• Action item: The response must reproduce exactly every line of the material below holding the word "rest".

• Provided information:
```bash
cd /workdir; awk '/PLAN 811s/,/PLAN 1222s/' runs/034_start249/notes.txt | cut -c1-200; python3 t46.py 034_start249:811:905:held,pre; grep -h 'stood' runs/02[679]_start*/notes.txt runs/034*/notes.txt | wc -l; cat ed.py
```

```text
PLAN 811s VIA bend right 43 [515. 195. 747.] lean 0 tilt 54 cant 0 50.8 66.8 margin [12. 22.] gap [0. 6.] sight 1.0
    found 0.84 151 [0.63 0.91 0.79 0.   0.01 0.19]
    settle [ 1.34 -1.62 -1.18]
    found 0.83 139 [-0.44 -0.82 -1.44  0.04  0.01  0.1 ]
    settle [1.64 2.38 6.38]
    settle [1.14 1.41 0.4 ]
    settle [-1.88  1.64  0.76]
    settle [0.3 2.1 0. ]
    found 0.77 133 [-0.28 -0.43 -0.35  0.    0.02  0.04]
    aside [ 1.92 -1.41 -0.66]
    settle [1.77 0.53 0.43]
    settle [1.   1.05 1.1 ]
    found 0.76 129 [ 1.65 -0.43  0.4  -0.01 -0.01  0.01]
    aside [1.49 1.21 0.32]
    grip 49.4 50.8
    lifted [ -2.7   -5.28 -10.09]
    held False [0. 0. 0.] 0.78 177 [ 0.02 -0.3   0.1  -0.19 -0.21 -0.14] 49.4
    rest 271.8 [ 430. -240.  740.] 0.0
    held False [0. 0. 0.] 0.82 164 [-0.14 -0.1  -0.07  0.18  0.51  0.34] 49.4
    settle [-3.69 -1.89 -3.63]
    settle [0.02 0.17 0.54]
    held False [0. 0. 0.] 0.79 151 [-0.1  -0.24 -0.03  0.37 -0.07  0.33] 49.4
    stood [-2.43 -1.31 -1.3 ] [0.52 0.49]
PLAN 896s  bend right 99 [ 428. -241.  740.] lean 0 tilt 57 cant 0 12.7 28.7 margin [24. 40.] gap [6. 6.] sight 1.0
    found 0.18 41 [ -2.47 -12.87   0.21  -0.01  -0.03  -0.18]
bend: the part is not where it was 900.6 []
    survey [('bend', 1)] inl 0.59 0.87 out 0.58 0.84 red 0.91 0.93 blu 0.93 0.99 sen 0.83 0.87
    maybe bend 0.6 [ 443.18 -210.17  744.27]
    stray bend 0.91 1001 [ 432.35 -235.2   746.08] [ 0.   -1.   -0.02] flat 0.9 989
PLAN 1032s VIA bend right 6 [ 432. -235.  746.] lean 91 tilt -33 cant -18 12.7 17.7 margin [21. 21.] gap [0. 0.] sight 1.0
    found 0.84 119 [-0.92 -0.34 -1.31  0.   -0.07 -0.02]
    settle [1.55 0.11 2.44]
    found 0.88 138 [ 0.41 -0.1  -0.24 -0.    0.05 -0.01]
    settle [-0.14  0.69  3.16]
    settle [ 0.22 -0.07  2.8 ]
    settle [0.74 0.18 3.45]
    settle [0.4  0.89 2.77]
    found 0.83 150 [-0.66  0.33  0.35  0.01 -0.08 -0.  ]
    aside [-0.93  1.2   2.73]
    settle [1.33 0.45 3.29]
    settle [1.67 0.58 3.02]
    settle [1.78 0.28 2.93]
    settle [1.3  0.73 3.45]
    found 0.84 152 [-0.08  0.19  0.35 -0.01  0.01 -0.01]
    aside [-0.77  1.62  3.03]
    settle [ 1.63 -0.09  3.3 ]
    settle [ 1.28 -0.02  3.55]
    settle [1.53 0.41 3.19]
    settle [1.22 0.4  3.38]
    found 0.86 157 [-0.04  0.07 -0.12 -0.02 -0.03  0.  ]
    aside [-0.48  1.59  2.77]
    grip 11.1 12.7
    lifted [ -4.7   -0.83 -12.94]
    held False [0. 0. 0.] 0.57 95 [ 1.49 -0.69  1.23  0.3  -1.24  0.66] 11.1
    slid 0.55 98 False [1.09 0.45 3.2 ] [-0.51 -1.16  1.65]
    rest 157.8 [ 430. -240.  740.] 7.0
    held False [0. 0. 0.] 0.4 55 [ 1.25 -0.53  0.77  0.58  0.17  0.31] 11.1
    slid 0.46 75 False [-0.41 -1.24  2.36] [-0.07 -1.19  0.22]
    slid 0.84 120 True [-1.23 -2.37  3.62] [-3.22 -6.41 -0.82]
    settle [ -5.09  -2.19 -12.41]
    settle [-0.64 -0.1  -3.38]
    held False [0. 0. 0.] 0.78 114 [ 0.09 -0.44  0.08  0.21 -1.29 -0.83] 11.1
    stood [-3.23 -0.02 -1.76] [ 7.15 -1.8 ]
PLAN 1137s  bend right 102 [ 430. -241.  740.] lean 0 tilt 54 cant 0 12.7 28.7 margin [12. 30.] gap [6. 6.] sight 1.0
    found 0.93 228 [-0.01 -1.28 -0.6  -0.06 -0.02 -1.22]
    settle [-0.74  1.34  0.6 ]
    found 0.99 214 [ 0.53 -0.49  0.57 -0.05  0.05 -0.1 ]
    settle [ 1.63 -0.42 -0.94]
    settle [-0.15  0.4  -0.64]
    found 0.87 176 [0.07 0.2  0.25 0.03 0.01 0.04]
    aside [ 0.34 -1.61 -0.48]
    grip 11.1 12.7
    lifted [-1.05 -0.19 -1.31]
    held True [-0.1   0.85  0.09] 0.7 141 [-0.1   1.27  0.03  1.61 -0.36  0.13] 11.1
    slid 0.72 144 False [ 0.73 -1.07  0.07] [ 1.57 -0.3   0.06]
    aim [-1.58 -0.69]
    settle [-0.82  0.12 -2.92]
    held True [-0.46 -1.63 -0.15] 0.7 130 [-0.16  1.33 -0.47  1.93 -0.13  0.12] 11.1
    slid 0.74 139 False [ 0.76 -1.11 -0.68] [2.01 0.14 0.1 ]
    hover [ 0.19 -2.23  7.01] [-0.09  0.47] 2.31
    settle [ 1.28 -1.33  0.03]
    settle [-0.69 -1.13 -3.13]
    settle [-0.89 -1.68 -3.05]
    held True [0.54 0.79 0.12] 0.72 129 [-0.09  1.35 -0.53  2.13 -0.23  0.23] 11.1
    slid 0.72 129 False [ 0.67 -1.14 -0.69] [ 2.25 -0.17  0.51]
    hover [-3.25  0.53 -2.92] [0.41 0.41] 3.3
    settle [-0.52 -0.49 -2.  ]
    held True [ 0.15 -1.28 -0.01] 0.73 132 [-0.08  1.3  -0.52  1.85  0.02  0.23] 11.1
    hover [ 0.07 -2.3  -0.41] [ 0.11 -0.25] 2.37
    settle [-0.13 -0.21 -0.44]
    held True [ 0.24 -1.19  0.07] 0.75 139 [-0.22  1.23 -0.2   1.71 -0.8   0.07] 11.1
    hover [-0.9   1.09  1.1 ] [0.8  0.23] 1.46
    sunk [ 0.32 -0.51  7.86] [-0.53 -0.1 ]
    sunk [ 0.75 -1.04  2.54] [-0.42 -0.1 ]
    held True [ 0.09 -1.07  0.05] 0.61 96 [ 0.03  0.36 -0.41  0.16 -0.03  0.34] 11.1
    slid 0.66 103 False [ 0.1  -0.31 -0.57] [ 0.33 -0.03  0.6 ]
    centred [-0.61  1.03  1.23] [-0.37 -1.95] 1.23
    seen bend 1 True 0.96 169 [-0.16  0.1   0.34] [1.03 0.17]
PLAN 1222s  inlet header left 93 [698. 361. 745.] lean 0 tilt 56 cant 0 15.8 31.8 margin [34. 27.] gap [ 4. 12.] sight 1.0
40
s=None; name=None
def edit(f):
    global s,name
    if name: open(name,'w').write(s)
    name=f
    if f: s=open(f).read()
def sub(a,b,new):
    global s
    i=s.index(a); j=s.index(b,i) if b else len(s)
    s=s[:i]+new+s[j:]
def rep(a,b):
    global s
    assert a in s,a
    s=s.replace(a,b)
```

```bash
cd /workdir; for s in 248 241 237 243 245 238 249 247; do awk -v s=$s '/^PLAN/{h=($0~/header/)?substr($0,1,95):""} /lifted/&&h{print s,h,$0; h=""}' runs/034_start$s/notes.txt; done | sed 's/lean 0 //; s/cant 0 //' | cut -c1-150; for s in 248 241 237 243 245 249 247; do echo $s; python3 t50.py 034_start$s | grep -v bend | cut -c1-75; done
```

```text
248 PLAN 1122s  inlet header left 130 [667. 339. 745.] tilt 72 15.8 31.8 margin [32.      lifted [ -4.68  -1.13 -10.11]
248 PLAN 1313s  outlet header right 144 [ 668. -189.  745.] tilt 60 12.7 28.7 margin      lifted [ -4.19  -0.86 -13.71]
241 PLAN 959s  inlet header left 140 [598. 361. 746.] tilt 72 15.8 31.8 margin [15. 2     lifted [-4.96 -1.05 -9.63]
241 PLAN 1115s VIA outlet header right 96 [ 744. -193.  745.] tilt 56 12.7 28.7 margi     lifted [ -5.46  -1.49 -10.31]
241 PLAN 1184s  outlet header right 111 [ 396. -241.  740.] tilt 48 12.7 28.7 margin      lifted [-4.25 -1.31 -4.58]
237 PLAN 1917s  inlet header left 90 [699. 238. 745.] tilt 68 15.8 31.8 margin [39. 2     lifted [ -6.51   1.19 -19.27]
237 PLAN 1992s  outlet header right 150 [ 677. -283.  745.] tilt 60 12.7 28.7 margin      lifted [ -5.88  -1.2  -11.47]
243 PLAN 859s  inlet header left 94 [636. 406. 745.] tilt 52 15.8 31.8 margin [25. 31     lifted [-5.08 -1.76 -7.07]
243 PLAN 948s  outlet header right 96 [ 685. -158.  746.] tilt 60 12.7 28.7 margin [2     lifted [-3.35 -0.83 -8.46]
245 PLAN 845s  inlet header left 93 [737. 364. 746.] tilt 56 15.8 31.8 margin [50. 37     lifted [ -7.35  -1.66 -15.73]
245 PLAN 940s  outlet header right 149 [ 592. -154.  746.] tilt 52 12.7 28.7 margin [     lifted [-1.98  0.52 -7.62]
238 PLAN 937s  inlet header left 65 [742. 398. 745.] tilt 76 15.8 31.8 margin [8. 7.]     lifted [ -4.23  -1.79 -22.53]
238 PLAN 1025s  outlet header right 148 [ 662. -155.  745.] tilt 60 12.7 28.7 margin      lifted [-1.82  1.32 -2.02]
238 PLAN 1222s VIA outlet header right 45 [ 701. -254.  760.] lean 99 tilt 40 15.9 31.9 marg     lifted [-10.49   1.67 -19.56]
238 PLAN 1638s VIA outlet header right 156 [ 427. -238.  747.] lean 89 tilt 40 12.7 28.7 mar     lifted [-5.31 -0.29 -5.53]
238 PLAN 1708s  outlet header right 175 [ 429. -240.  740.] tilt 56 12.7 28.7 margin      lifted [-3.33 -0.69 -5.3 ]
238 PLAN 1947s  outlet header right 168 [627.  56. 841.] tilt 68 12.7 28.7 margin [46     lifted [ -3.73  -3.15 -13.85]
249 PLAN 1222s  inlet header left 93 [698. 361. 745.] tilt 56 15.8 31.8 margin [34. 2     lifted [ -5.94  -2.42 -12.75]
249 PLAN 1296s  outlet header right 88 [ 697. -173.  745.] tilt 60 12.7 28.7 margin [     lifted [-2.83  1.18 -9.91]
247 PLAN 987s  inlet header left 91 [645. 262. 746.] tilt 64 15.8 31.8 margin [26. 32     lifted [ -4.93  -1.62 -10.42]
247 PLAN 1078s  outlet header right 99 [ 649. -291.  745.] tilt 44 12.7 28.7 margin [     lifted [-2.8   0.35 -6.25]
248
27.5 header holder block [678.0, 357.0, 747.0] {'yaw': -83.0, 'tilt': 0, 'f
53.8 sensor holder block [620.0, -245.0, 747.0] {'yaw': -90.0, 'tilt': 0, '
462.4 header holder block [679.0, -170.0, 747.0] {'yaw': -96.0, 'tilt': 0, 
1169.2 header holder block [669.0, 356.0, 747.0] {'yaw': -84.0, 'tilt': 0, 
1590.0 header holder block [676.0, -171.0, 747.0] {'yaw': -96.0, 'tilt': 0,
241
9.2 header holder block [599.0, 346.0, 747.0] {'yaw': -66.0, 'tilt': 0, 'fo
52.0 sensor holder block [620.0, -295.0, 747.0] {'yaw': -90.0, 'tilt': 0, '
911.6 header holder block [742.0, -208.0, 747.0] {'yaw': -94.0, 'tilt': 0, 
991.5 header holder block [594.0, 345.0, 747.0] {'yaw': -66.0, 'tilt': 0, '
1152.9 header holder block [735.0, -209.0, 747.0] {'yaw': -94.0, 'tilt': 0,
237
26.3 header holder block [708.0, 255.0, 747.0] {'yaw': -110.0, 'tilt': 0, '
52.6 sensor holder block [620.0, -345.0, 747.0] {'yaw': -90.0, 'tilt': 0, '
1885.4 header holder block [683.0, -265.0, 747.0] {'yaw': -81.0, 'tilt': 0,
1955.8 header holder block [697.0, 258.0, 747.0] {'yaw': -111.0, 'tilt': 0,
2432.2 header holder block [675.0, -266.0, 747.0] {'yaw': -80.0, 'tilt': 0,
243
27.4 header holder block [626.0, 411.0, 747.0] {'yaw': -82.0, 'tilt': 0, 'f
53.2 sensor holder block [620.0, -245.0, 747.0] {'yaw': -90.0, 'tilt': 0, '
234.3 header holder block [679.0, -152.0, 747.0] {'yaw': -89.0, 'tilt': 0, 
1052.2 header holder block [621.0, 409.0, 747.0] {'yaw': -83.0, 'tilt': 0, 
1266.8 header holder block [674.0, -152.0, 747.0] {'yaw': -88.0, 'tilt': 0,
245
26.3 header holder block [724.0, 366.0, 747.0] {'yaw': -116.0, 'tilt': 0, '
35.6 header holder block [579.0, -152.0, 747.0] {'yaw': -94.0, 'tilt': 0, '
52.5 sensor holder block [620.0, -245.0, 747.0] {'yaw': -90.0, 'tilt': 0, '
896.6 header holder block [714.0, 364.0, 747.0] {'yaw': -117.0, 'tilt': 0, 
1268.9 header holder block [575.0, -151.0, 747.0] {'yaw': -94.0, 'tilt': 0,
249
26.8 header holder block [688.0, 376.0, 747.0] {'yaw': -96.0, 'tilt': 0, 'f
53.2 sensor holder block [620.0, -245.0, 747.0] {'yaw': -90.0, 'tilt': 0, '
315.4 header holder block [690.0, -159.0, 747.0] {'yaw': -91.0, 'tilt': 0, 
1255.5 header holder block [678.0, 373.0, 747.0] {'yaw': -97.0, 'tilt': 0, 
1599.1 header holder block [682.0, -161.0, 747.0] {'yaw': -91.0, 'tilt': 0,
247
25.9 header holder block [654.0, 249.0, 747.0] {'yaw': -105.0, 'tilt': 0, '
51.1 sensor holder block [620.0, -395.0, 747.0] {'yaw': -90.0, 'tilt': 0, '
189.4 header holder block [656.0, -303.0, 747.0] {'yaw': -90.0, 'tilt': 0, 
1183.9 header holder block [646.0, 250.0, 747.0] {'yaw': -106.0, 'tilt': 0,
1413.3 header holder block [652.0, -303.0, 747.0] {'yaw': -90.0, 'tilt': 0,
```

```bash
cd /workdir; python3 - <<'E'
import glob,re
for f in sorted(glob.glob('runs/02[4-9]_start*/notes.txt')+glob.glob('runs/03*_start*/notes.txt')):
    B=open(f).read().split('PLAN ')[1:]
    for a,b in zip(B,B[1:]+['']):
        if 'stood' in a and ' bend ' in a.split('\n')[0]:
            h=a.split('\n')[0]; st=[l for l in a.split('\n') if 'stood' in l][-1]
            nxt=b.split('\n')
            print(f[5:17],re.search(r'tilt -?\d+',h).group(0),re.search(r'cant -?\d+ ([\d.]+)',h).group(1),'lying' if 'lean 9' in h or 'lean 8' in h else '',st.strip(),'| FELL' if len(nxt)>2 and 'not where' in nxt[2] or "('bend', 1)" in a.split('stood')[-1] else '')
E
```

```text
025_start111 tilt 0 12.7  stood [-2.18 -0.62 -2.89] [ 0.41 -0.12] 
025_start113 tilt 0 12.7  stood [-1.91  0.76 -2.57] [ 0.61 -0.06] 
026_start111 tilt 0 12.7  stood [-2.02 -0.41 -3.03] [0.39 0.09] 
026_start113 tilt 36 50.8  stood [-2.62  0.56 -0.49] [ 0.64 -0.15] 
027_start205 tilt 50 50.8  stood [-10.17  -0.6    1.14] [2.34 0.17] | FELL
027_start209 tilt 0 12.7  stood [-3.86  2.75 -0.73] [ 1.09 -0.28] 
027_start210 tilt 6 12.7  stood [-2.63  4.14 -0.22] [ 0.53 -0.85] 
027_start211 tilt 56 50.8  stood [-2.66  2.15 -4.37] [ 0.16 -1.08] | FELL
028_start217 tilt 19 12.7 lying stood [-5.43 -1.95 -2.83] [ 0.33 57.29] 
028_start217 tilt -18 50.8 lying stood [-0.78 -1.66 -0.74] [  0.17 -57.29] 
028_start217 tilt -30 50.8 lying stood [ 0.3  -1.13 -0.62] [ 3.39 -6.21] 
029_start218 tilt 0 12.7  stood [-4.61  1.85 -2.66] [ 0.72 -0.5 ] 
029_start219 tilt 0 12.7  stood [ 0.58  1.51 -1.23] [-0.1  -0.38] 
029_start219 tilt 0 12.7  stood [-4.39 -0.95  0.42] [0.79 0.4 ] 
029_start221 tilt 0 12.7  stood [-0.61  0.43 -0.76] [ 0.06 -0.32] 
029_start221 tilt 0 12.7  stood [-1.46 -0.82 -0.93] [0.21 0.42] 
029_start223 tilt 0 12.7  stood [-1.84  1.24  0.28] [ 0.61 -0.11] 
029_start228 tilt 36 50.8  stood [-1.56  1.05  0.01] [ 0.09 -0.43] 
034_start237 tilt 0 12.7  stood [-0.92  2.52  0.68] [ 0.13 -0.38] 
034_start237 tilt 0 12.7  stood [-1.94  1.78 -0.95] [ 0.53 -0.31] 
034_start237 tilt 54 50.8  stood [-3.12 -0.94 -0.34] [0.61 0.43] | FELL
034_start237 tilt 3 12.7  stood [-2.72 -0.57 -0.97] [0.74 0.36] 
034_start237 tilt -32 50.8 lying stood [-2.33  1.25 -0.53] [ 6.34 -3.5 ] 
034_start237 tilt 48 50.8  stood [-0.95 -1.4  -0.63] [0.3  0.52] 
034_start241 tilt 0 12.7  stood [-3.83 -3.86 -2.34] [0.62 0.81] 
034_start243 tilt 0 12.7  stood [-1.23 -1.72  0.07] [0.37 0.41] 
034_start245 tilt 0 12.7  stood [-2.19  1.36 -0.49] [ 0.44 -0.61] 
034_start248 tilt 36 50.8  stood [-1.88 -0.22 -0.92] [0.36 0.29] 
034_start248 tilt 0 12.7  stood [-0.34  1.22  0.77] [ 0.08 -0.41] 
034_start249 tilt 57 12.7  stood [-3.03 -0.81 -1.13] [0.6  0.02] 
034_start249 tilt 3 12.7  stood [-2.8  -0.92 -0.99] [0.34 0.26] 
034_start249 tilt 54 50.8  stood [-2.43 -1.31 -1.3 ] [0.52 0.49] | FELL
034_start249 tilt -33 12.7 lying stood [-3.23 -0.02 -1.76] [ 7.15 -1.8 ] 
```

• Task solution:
    rest 271.8 [ 430. -240.  740.] 0.0
    rest 157.8 [ 430. -240.  740.] 7.0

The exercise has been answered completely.